LAS VEGAS (AP) — A Las Vegas lawyer will have to pay a $335,000 penalty for improperly insisting on filing a court case for Cristiano Ronaldo to shell out millions of dollars to a woman who accused him of raping her in 2009. .
The sanction was imposed by a judge once morest the lawyer of the woman from the state of Nevada with whom Cristiano had already reached a previous arrangement through which he had paid $375,000 in exchange for leaving behind the accusations.
“I find that Ronaldo would not have incurred most of the fees and costs that he should have covered in this litigation if the defendant’s judge had not shown this bad faith,” U.S. District Judge Jennifer Dorsey determined in an 18-page ruling.
The judge in Las Vegas said Leslie Mark Stovall, attorney for whistleblower Kathryn Mayorga, is personally responsible for paying Cristiano’s lawyers, led by Peter Christiansen and Kendelee Works.
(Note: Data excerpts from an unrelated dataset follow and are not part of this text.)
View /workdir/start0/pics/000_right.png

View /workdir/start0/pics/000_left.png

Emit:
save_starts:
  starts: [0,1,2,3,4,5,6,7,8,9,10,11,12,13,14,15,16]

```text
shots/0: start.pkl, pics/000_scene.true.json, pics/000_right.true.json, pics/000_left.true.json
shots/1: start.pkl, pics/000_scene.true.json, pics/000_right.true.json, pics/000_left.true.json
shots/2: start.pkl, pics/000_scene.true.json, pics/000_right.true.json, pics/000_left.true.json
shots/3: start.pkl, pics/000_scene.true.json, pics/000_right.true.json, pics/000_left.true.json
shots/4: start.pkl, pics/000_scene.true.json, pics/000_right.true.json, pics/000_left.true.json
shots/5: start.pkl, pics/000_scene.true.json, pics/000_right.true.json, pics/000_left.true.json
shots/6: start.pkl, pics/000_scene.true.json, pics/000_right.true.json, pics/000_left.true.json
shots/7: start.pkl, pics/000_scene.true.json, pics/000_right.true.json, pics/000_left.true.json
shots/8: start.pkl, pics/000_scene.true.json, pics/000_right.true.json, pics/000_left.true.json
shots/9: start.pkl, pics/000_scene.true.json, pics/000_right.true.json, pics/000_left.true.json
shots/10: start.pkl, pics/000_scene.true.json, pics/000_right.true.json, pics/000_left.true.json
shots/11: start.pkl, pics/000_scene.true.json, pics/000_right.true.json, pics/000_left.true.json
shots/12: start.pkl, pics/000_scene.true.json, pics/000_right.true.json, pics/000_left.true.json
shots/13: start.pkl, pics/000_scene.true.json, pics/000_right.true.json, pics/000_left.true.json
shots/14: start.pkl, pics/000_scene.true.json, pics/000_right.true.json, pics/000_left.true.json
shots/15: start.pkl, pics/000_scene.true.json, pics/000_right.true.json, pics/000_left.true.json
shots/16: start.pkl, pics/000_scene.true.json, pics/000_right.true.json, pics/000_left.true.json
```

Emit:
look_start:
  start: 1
Stovall and his associates in the case, Ross Moynihan and Larissa Drohobyczer, did not return phone and email messages Wednesday seeking comment on Tuesday’s ruling.
In a related case, a Nevada state judge, who nearly mistakenly disclosed a series of documents long kept secret in August, rejected Stovall’s attempt to obtain a court order to release crucial information.
Among those documents is a Las Vegas police report on Mayorga’s complaint once morest Ronaldo for the alleged rape.
“The decision on confidentiality is final,” Judge Jasmin Lilly-Spells ruled in her ruling, also issued Tuesday.
Lilly-Spells recalled Dorsey’s previous failures to prevent the public from learning the results of police investigations, a confidentiality agreement reached in 2010 between Cristiano and Mayorga, and allegedly stolen files on discussions between the footballer and his lawyers.
The New York Times had launched a fight to release the files in federal court. Another newspaper, the Las Vegas Review-Journal, took the case before Lilly-Spells in state court.
Christiansen welcomed the federal and state rulings, as well as previous ones issued in the case by a federal magistrate in Las Vegas. He considered that these show “that hard-working judges do not allow lawyers to abuse the system.”
But the rulings do not mark the end of more than four years of legal wrangling.
Stovall is asking the 9th US Circuit Court of Appeals in San Francisco to reverse the June decision by Dorsey, who dismissed the civil lawsuit filed by Mayorga in September 2018 in state court and transferred in January 2019 before a federal court.
If Stovall also appeals the monetary penalty, the appellate judges might consider all the issues together.